I'm pretty exhausted with the whole experience. But it seems to me like with this plane it's just a matter of time before your plane develops this exact problem mid flight and is destroyed. To say I'm disappointed with my experience would be such a massive understatement. It just kills me because I really like the way this plane flies; it's exactly what I'm looking for. But it seems like 100% of these will end in this same way and in a similar amount of time. I'm interested to see how many other people had this same problem. It seems like it should be extremely common.
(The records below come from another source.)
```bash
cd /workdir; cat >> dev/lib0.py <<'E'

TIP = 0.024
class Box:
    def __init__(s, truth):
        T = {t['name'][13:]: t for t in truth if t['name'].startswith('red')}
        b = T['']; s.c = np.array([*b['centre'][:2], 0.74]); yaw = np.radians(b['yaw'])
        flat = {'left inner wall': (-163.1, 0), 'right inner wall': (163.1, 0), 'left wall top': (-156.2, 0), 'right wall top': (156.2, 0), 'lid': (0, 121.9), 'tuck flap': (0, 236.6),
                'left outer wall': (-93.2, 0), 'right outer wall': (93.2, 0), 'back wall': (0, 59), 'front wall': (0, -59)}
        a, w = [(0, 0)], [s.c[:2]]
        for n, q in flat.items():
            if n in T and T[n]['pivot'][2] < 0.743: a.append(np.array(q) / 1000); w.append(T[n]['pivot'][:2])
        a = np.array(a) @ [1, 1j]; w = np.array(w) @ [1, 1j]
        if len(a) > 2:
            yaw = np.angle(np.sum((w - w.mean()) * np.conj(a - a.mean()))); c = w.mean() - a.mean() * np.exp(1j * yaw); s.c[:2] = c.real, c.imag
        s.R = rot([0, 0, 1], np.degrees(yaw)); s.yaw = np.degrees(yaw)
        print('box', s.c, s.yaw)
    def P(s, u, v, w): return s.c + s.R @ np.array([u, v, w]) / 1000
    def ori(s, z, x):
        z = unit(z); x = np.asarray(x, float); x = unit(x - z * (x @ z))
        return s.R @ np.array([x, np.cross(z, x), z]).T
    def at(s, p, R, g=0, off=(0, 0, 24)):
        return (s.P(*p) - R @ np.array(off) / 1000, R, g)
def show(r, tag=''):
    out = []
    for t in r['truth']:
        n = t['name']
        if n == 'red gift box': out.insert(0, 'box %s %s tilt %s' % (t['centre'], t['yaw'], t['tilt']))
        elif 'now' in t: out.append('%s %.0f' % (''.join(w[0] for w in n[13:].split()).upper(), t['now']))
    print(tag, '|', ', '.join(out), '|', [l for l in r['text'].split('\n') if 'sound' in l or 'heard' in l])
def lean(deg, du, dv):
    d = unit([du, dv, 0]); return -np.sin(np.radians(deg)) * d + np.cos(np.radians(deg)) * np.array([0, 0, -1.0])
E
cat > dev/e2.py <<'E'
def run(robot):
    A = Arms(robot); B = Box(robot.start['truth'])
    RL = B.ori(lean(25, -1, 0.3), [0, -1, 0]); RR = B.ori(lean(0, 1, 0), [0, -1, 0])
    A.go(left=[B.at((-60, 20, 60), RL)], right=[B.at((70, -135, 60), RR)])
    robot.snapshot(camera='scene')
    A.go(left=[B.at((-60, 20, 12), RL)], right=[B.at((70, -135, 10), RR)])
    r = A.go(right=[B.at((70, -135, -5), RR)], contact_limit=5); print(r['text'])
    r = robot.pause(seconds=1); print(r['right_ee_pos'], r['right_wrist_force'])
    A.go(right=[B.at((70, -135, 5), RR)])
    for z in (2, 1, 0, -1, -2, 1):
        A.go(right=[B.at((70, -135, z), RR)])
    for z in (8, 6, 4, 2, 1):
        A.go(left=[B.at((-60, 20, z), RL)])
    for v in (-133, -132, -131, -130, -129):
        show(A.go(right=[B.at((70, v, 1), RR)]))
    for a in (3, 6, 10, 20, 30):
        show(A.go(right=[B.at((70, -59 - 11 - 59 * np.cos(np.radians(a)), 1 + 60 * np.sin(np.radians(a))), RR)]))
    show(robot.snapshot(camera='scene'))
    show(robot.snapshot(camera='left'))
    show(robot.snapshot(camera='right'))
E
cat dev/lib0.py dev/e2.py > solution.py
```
Maybe some of you on here can think of some reason as to why my plane would be flying amazingly one second and then in a death spiral the next. Because I don't know why I would fix this thing up if I can't figure the problem out. Was it ever the rubber bands losing their elasticity at all? The problem was identical this time to when I thought it was the rubber bands. I really was not amused any of the times that happened so far and am not looking for another such experience.
I don't want to talk trash on Flite Test. I like your guys' attitude. But %$^* me was this plane a nightmare. Have you guys looked at redesigning it? If I had known this was the case with this plane I would have just sought out to make my own design completely from scratch.
TL;DR Keep having the same fatal problem with Bushwackers. Cannot figure it out.